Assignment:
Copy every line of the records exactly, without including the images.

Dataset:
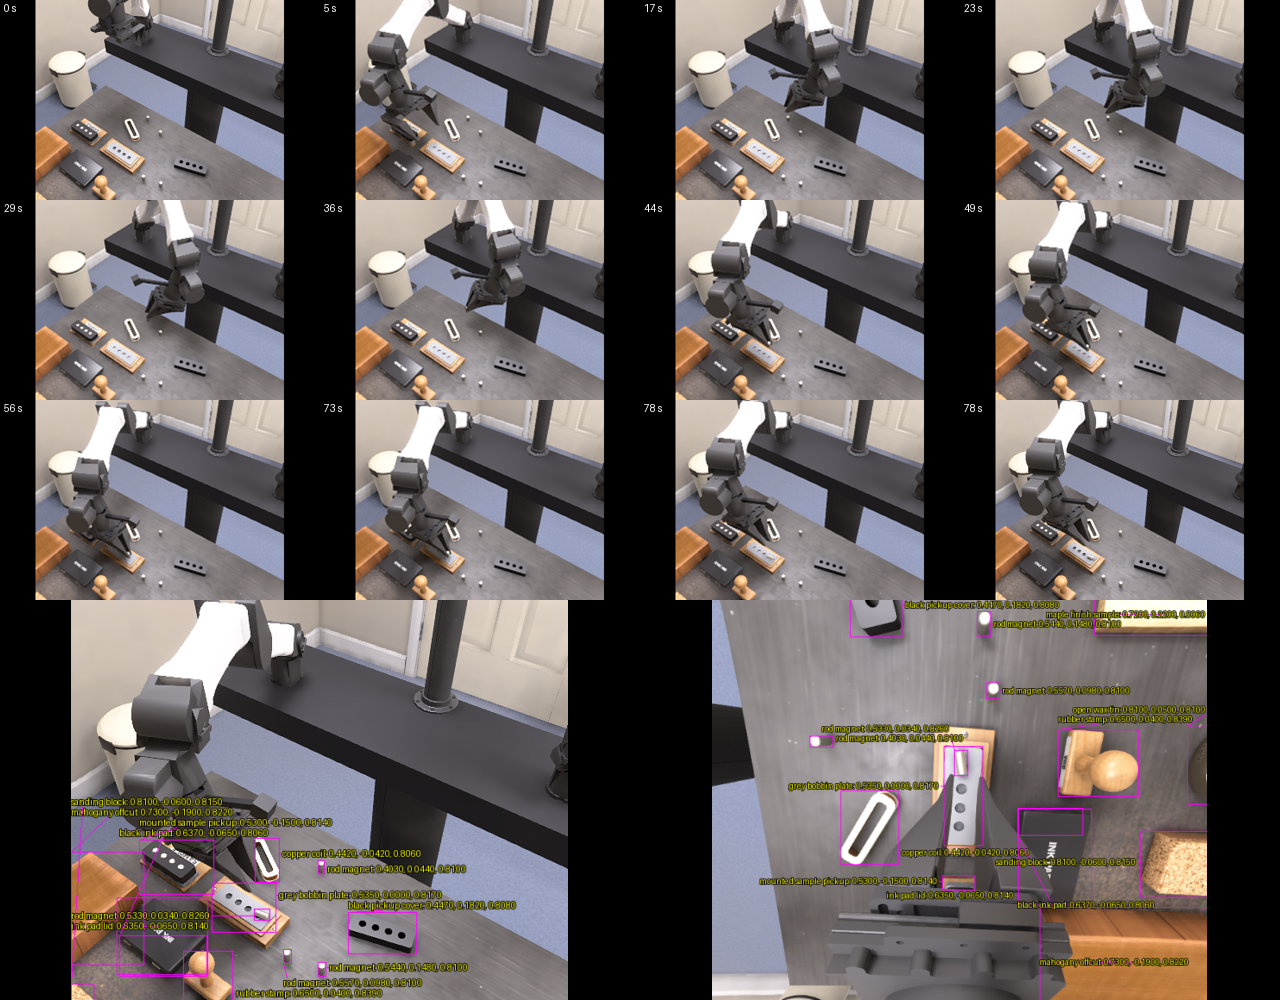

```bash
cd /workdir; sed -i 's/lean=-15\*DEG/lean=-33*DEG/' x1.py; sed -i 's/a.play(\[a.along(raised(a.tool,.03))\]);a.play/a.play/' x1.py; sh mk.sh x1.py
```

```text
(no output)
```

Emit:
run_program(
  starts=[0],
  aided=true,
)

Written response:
```bash
cd /workdir; sed -i 's/lean=-15\*DEG/lean=-33*DEG/' x1.py; sed -i 's/a.play(\[a.along(raised(a.tool,.03))\]);a.play/a.play/' x1.py; sh mk.sh x1.py
```

```text
(no output)
```

Emit:
run_program(
  starts=[0],
  aided=true,
)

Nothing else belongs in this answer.